Here is what I wrote in my journal after my second watch: “We can see the lights of Italy as the sun sets. What an amazing 24 hours. I thought my night watch would be hell but it was really magical sailing under the stars, Orion guiding the way, with a train of phosphorescence streaming out behind the boat. Saw a red sliver of moon rise, along with Venus, then the sky slowly brightened in the east, snuffing out the stars by the handful. After a deep sleep, I awakened to a fantastic day watch, in a very different way. We put up the spinnaker but only after making bets on what colour(s) it would be and laughing about how the word spinnaker (especially with a British accent) sounds like the Spanish word for spinach. Then three little dolphins came and jumped and played by the boat. I was up front with the kids and I don’t know who was more excited. Then we saw a big, old slow turtle just swimming along the surface in the middle of the Adriatic”

Another bit from my journal: “My second night sailing was also wonderful. A dark cloud with flashes of lightning in its upper reaches slowly came my way, making me wonder at what point standing in a metal boat, with a metal mast jutting high into the sky, and holding onto a metal wheel becomes dangerous. When the cloud finally crossed over top of me, the lightning seemed to have mostly dissipated but it obscured the stars I had been navigating by. So I tried something Graeme had told me, to “sail for the wind, not the course”, and just paid attention to the wind in the sails and the small adjustments in direction I needed to make to keep them happy and full and pulling us swiftly along. I got the boat going fast!! It was really fun."

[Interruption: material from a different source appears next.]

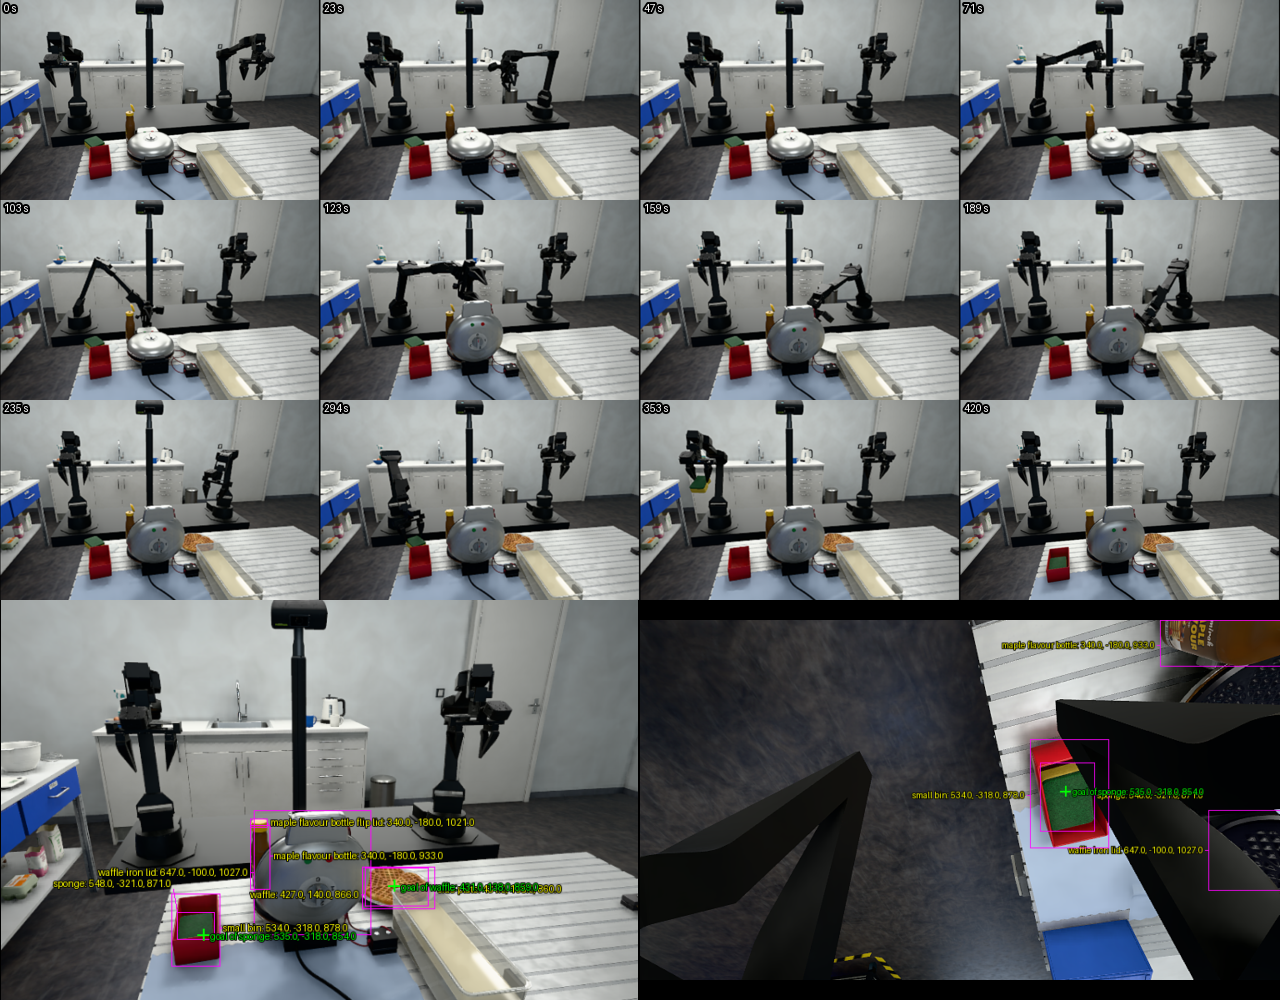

A final bit from my journal: “Passage making is very different from cruising. There have been times when I have hated this, when I’ve been completely exhausted, feeling pretty ill, and suddenly I have to kick into high gear to do something important, like take a sail down. One early morning, after having been up most of the night, I was a few feet up the mast, trying to tie the end of the sail down but being rocked so hard by waves that I was really just bearhugging the mast so I didn’t go flying, and I thought ‘if this was a job, I’d quit right now’. But it’s not a job, it’s an adventure. And, in the same way that I sometimes hate mountaineering, when I question what I choose to do for fun and why I willingly subject myself to misery and fatigue, and promise myself that if I ever put my feet on solid, warm, dry ground again, I will stop doing this, but I don’t stop because then I have some spectacular experience of nature’s beauty or my own sense of accomplishment and I realize I am exactly where I want to be. That’s sailing so far for me”.